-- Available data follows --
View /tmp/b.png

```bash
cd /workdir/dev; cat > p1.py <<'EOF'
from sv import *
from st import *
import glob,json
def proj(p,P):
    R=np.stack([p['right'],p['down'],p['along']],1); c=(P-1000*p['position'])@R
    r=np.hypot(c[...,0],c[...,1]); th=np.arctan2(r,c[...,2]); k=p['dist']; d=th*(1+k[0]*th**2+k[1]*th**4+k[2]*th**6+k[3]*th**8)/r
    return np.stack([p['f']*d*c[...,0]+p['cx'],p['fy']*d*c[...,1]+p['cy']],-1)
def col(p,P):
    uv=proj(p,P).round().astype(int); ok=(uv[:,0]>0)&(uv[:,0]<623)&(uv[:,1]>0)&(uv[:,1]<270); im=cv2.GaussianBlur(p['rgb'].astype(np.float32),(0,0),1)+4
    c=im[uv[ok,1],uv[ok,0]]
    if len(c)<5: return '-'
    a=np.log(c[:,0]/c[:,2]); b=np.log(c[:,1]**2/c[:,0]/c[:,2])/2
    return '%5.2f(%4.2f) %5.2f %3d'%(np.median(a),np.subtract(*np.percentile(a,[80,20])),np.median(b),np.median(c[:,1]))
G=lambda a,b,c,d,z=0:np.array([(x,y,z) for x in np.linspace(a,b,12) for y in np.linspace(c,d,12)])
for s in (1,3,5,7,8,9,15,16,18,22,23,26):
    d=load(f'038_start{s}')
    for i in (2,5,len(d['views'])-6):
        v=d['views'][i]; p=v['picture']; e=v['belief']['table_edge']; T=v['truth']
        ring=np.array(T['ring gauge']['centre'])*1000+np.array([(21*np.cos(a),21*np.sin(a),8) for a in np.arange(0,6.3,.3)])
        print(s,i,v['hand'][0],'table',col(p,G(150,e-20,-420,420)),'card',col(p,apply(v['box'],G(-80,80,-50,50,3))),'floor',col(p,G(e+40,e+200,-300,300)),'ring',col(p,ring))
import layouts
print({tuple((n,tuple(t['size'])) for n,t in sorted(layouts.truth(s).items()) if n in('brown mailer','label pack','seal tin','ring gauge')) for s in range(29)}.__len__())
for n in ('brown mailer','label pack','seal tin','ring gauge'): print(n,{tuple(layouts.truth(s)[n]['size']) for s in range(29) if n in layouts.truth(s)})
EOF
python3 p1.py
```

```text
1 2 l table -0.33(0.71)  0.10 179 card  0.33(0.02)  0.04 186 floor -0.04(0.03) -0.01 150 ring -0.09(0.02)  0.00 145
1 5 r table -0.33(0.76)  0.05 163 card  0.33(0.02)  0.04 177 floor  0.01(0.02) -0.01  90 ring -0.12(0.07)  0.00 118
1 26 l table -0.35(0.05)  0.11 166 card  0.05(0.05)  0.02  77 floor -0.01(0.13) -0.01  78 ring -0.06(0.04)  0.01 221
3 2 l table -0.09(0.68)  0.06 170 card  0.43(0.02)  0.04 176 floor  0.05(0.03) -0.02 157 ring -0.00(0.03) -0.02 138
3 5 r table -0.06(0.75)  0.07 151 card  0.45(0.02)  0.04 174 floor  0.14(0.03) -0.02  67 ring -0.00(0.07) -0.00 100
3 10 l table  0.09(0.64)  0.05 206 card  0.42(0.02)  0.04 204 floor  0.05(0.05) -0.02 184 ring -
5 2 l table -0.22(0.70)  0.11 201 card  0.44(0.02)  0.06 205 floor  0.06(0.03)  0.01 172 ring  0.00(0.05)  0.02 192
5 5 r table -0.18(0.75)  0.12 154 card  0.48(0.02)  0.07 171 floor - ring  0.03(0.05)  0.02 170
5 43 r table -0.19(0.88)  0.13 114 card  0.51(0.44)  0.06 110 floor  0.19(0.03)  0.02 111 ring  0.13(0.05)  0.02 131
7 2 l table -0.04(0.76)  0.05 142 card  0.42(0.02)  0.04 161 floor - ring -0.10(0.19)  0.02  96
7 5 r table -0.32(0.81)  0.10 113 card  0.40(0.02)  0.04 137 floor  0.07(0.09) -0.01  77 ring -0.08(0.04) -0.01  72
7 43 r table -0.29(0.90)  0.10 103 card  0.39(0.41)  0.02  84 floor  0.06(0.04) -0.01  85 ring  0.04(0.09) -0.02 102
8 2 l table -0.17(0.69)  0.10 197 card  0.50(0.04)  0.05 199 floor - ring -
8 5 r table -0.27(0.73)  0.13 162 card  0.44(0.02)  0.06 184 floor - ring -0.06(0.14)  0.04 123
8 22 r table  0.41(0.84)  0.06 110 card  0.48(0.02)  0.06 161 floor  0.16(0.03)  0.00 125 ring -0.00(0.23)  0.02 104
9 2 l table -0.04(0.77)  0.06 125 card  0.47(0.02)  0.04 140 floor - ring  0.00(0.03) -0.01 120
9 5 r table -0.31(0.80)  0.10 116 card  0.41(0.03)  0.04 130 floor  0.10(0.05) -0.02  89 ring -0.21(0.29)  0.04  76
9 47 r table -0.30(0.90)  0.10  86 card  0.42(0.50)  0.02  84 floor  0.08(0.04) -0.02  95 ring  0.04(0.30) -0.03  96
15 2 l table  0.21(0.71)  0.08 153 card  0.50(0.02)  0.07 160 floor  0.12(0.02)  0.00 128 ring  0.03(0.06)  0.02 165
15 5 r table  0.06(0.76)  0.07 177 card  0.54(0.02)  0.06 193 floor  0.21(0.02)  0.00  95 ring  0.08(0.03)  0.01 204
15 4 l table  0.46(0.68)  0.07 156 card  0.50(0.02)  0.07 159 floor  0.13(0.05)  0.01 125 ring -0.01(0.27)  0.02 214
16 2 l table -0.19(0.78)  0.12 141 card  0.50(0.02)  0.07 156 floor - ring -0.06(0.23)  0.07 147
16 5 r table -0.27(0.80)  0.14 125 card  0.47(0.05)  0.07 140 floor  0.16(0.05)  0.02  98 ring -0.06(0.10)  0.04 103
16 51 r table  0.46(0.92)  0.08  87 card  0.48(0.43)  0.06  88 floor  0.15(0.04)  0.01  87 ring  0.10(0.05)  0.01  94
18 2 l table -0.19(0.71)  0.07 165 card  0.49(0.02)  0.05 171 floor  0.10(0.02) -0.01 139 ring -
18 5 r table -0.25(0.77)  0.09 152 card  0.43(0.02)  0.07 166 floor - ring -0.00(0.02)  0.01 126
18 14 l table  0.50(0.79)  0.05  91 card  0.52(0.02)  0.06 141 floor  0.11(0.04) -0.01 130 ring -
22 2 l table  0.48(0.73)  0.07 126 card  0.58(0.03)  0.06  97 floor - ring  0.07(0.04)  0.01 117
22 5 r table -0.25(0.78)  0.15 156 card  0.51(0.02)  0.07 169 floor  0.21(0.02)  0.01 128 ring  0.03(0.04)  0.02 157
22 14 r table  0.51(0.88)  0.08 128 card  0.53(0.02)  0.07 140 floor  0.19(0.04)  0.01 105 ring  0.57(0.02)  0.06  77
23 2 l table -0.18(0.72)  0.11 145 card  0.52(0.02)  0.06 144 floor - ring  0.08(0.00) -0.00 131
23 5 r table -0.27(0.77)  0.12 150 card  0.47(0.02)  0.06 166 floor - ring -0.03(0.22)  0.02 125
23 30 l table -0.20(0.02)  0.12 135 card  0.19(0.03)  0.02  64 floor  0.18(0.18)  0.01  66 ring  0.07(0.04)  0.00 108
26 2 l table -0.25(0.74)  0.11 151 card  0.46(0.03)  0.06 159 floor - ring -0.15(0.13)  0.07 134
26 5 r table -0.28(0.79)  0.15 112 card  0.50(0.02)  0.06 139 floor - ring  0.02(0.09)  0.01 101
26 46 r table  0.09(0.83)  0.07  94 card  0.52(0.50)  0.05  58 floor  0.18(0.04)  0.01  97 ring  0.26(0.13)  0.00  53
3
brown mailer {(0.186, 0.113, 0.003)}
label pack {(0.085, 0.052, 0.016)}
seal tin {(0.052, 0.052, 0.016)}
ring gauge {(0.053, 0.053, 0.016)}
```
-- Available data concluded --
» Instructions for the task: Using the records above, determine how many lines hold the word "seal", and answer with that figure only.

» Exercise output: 3